The group of girls that I bonded with all went separate ways after 2nd year (though, I guess technically Leslie and I live in the same city, but she's in Bonnor, so it might as well be out of town...) This weekend, we all came back. We talked about our experiences, good and bad, our future plans, and let's not forget, class gossip. I cannot even describe how wonderful it was to see these girls, see how far we've come, and to be reassured that not only will it all end, but we will be happy with our decision to pursue this career.

Now don't go getting the wrong impression. I love what I am doing. I feel happy at the end of everyday. The same as when I was swimming. But that doesn't mean that the day wasn't mentally or physically challenging. Guess I am just a glutton for punishment.

Monday, January 25, 2010

I thought the car window was cracked open...

...nope. It was Brock. Whistling in the backseat. Have no idea where he came up with this one, as Matt and I are not in the habit of whistling on any kind of consistent basis.

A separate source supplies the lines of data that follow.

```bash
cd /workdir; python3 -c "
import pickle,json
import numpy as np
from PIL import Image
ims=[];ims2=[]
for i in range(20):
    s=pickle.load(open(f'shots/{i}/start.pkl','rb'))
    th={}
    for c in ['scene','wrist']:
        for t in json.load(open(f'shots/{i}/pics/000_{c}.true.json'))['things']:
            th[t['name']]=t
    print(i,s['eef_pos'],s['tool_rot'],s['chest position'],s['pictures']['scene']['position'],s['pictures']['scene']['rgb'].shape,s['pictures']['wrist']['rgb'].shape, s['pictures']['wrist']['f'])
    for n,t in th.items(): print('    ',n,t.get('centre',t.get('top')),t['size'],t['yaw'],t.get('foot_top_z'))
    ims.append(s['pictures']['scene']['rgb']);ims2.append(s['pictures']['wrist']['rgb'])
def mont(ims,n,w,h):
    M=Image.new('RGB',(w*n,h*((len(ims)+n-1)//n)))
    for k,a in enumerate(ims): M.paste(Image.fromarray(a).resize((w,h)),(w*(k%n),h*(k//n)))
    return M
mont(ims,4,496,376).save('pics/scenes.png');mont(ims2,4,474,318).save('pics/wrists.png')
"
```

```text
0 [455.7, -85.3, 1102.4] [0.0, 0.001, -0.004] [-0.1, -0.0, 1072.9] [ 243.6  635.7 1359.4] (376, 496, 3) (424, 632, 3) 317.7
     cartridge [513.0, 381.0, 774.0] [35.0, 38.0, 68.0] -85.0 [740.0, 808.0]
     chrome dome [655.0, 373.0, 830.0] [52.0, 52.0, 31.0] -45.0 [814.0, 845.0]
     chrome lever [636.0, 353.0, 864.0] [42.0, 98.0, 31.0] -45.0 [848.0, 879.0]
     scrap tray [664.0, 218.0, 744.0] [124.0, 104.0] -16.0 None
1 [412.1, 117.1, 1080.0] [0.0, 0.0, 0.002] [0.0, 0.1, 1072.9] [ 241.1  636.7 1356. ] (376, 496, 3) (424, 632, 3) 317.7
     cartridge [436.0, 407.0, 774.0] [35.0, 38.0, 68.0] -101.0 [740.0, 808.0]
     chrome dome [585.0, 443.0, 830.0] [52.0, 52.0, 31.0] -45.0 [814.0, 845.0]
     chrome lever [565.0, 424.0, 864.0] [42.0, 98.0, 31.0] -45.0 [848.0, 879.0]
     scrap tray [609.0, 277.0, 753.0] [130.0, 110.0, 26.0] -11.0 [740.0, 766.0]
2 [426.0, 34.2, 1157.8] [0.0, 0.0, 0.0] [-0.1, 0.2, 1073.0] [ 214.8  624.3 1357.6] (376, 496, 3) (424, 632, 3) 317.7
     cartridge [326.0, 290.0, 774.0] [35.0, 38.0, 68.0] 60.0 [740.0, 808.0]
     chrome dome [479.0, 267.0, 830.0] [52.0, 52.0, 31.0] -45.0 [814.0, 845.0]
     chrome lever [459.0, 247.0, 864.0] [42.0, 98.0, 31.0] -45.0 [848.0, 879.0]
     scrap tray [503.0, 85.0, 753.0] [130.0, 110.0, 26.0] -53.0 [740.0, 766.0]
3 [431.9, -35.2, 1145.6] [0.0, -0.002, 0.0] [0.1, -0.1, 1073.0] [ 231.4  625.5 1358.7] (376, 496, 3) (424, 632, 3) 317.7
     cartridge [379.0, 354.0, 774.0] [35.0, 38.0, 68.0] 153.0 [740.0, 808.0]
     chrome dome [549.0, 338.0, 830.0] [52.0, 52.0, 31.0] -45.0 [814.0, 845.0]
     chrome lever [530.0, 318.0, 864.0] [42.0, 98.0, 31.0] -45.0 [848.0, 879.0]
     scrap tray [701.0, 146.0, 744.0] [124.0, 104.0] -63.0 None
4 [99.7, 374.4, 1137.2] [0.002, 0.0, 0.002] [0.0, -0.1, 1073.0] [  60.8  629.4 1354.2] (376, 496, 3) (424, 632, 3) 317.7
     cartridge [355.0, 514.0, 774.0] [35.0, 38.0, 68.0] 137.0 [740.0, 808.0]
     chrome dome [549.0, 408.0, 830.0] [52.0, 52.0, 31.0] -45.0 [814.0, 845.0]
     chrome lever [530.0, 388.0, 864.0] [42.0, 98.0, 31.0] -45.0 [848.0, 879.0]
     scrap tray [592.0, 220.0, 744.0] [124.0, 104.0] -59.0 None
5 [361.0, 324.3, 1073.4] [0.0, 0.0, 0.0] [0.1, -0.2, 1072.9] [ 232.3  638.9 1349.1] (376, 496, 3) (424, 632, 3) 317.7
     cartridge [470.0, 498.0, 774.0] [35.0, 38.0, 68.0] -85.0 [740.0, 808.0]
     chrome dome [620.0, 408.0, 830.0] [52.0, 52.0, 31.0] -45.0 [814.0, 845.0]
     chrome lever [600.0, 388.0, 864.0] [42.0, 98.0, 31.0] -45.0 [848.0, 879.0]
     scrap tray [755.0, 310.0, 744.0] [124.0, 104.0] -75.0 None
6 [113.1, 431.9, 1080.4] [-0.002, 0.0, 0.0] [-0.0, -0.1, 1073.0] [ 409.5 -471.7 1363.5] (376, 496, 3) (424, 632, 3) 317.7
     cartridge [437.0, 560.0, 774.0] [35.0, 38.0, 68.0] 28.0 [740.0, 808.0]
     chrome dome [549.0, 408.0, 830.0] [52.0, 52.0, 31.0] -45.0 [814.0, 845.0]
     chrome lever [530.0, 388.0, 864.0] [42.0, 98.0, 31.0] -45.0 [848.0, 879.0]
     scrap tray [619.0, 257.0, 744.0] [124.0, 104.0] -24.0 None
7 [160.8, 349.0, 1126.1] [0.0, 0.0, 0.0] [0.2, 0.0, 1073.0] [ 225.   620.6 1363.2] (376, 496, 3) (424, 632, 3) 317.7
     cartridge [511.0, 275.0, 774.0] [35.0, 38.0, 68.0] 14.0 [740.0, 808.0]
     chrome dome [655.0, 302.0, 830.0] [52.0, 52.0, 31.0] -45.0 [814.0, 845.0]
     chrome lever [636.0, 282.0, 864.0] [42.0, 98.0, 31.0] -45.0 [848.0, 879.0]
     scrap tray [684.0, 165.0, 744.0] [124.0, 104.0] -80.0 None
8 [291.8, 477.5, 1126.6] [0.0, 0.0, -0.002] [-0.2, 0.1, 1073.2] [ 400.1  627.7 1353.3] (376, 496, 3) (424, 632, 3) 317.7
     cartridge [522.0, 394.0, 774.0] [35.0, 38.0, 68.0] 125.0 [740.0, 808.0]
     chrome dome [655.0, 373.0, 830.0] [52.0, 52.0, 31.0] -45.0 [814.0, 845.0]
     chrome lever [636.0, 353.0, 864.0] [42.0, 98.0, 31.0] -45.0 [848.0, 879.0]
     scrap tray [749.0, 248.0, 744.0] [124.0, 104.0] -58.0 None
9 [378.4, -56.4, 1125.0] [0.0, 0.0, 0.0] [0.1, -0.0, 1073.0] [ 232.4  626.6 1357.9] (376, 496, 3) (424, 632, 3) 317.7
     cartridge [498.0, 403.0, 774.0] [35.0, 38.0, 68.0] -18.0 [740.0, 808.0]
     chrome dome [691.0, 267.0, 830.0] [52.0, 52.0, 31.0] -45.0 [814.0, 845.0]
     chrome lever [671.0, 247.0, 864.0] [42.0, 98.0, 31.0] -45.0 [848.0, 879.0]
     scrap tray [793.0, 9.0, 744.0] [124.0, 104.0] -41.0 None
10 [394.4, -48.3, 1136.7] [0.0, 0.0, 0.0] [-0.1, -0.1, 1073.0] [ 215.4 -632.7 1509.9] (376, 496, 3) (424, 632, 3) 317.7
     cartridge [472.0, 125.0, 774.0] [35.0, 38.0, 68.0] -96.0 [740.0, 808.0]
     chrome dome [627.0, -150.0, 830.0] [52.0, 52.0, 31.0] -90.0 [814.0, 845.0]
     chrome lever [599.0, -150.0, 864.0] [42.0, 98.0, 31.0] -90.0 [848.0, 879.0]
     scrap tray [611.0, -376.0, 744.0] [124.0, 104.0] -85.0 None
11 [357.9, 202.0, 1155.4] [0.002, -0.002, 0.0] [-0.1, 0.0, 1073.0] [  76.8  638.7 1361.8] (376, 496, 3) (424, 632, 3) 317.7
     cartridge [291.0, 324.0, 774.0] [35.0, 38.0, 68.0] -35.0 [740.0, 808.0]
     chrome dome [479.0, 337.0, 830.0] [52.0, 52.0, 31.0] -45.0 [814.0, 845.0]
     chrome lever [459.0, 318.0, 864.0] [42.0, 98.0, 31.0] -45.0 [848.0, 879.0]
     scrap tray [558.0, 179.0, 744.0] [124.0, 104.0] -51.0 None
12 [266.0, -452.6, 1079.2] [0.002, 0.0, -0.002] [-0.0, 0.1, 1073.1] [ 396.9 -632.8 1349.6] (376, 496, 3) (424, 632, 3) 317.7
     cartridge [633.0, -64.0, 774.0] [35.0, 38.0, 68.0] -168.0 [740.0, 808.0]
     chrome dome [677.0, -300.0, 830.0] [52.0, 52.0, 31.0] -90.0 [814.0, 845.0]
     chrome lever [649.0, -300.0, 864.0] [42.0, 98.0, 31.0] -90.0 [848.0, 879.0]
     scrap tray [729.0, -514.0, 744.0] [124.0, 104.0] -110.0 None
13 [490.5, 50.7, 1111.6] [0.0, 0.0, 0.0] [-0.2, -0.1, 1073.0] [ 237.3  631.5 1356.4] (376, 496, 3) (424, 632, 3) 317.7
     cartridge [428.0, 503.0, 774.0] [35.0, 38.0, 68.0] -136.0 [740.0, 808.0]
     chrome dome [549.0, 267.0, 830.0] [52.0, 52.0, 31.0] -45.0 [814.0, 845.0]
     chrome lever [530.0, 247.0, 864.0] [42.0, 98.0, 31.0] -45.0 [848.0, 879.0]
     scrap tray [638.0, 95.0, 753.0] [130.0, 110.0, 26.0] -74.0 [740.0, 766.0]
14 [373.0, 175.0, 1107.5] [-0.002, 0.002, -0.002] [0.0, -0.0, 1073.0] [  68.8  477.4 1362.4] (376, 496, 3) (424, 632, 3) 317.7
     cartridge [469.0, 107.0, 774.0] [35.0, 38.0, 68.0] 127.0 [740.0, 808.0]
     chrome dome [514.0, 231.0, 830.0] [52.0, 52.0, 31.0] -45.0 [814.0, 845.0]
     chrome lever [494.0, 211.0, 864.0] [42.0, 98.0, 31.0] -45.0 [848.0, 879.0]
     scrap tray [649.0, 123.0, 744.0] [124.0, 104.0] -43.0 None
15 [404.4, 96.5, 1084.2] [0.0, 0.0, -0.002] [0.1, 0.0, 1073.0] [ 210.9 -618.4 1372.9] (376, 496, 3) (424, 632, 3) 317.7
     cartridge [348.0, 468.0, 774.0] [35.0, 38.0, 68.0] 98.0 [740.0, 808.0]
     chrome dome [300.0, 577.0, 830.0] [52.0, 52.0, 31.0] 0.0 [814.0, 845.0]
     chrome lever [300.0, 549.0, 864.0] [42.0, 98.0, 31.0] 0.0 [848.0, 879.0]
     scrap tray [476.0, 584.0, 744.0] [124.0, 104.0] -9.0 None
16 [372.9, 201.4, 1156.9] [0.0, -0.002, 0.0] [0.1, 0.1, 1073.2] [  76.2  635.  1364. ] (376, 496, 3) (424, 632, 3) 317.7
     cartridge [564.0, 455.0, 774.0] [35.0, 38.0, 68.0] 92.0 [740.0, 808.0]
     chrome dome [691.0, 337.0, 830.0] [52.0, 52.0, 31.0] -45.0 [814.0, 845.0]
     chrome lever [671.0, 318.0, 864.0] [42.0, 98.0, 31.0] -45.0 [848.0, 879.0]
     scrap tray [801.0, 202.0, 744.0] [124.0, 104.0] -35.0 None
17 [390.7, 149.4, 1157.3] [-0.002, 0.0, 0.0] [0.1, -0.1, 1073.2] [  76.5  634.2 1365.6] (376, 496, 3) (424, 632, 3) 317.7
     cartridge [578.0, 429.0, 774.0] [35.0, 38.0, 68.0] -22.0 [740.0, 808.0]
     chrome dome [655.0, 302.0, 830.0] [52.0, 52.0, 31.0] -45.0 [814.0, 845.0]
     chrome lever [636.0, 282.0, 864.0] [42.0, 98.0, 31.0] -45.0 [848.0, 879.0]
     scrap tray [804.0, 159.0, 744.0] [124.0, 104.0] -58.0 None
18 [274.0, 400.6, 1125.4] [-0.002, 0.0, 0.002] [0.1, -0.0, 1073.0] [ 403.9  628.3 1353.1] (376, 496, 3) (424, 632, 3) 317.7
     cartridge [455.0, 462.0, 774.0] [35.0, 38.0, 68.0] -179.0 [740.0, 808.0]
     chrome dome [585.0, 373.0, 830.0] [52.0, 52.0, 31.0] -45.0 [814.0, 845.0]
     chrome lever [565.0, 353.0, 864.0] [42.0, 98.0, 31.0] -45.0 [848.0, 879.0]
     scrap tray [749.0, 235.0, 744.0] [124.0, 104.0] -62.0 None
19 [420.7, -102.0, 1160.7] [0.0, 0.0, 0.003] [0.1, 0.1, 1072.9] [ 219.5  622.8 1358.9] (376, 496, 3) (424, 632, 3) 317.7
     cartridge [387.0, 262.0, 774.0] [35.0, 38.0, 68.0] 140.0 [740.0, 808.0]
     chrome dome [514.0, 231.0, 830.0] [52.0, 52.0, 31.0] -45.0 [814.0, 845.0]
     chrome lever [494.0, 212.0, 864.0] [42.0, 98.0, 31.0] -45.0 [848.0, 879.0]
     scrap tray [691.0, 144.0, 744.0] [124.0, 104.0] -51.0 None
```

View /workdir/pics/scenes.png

You have to listen VERY carefully.

Saturday, January 16, 2010

Winning the Race

The particular approach I have chosen for determining my future career as a physician, is not unlike the approach I used in choosing a spouse. First, and foremost, do I enjoy their company? If yes, proceed, if no, stop right there. Second, after spending a significant amount of time with them, do I still enjoy their company? If yes, proceed, if no, stop right there. Now, that I have had enough time to observe, what annoying habits do they possess? If these habits are tolerable, proceed, if one of them is not, stop right there. (I don't care what wonderful, amazing characteristics they possess, reality is, we live in a society that leans on the negative side, so it's the bad or intolerable habits that produce ultimate demise.)

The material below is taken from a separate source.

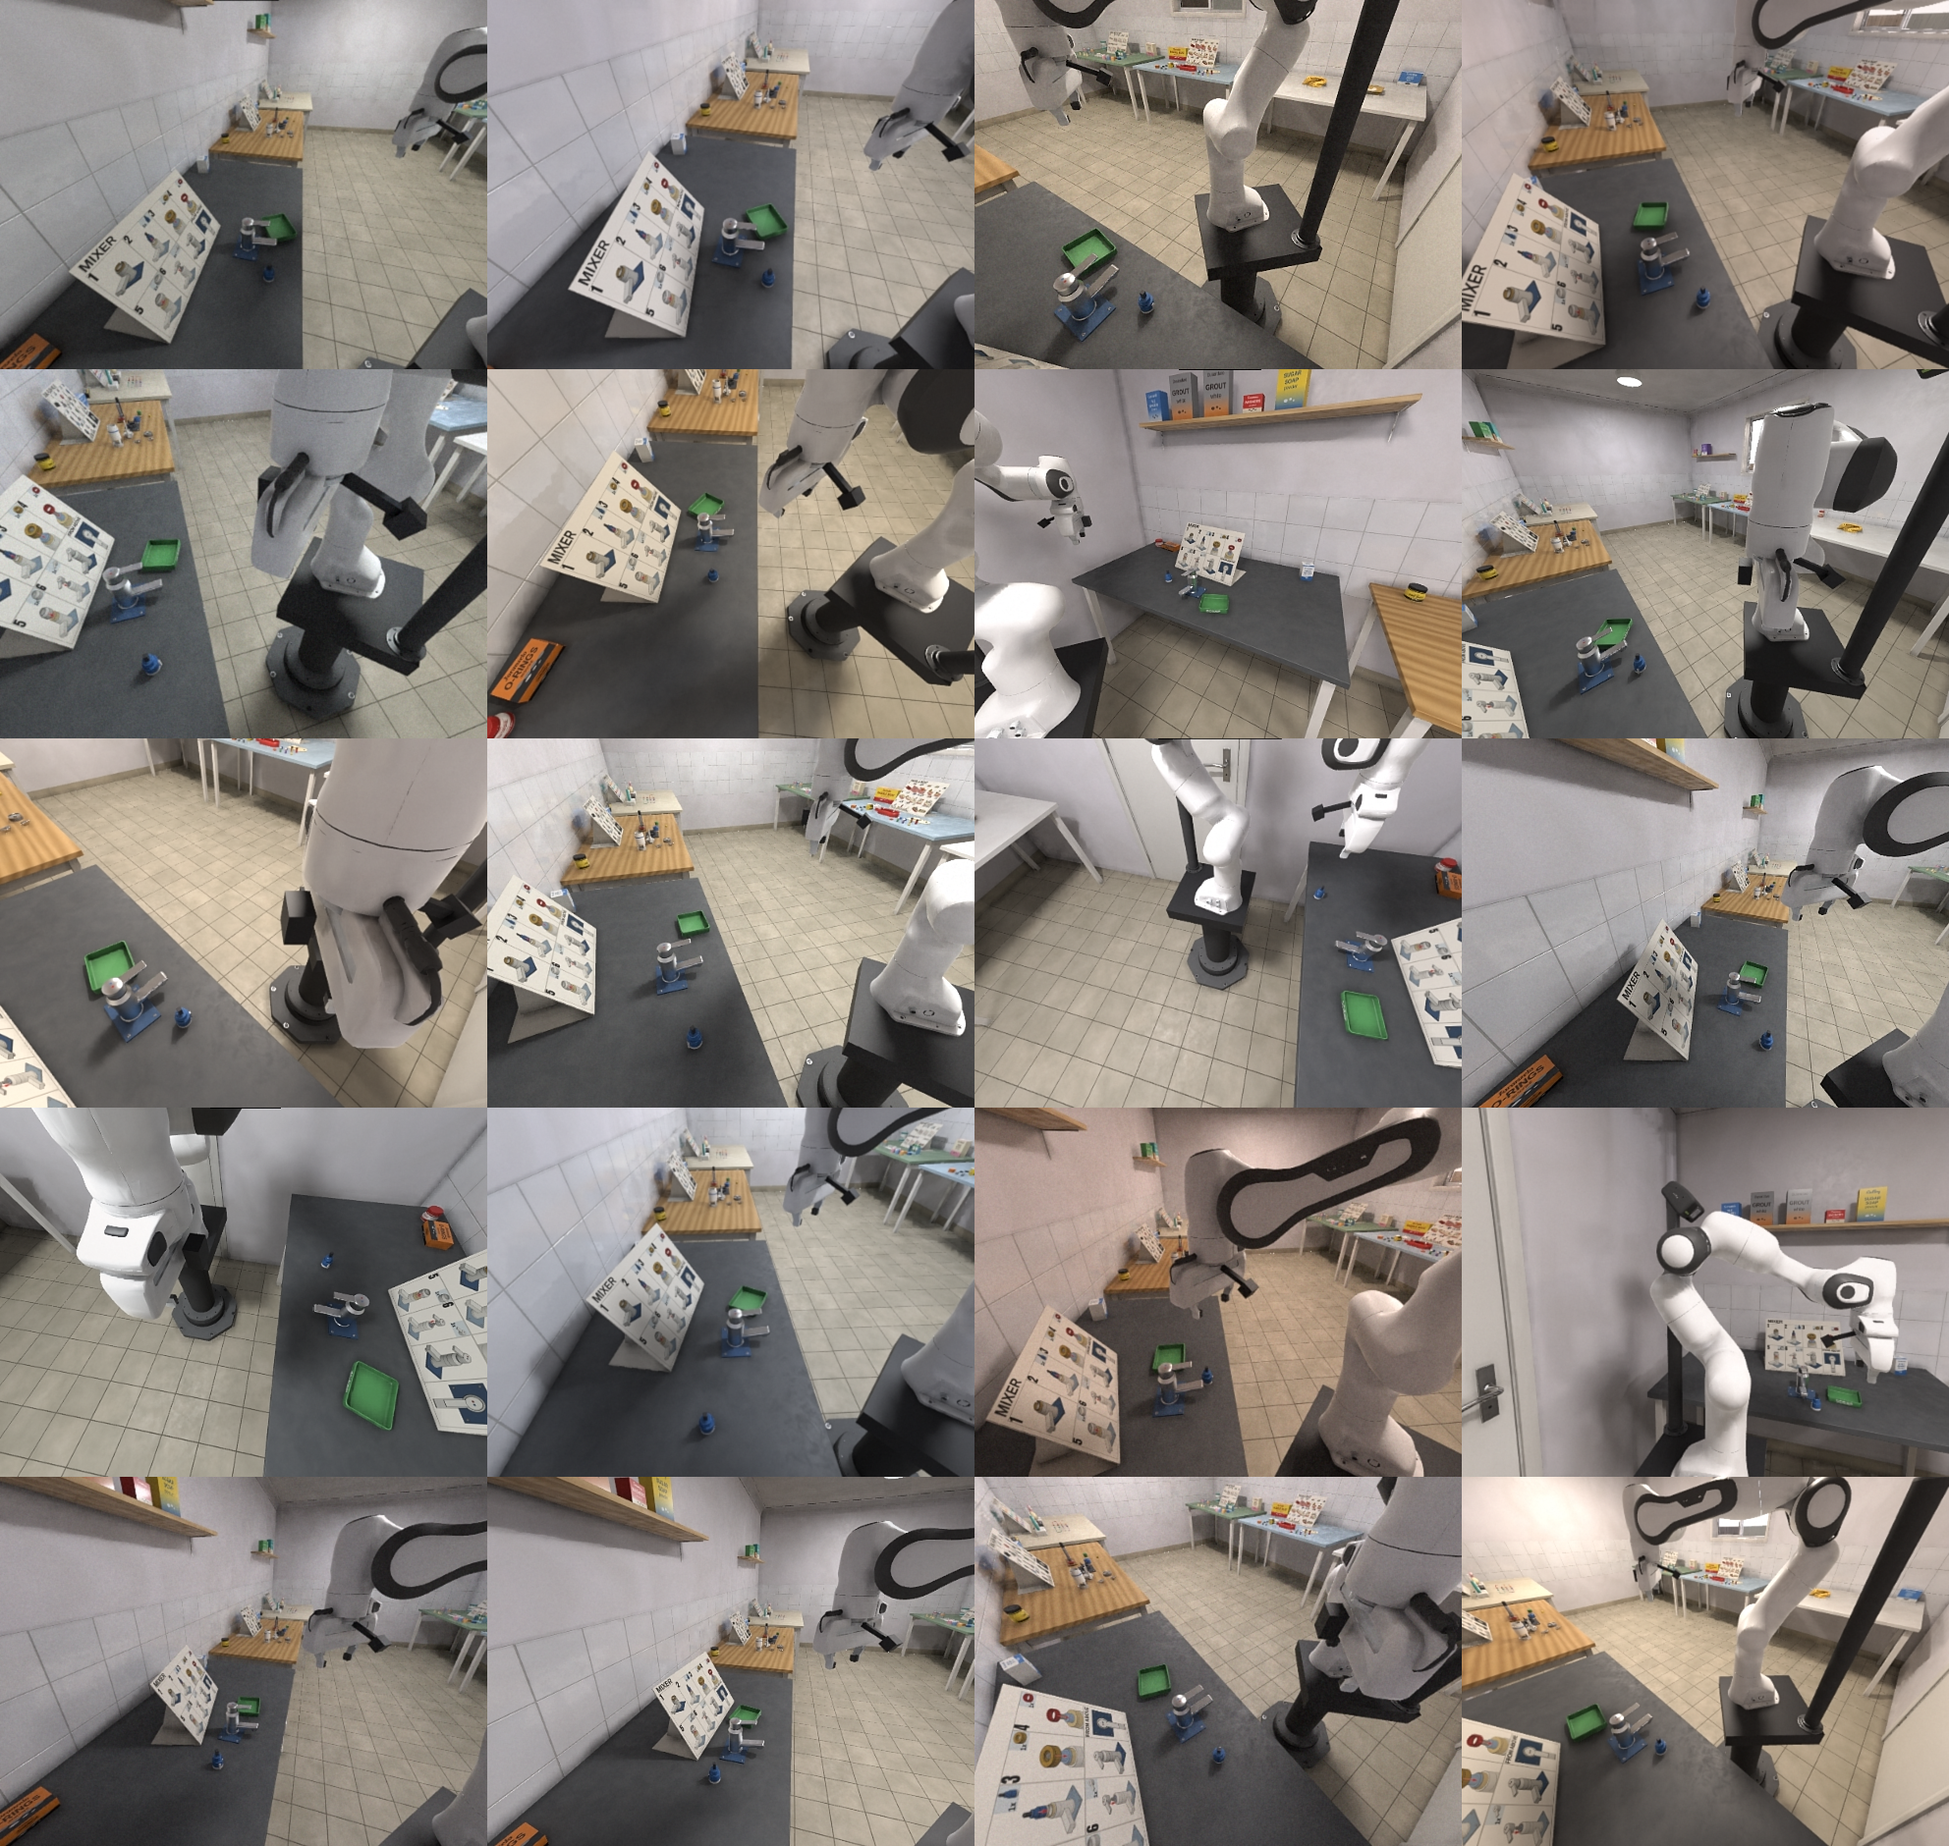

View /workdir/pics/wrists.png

So, now that I know: 1. I enjoy their company, even after many hours, days, years, etc and 2. Their "bad" habits are tolerable. I can safely reason that long term survival as a couple is very probable. And I truly feel, anyone can find multiple people (or medical specialties) that fit these criterion. So, there is one more question you must ask to not only solidify the final decision, but to guarantee a partner that will make life far more wonderful than just tolerable. A question that will demonstrate why you would rather live life with someone else and deal with all the compromises rather than fly solo. And that question is: do they inspire you? If yes, proceed, if no, try again.
Thus, upon using the aforementioned standards, it appears that my worst fear is materializing: Obstetrics and Gynecology is winning the race. This has been my favorite rotation, by far. Everyday I leave the hospital invigorated, instead of exhausted. True, the creation of life [should be] inspiring for anyone with a pulse, but looking beyond that incredible aspect of the field, I am left with daily procedures and surgeries that I find to be very tolerable. I am frustrated with my lack of skill and the fact that I don't know more, as well as curious to learn all the in's & out's of the field. At this point I find OB/Gyn tolerable and inspiring, all that's left is more time to get to know it.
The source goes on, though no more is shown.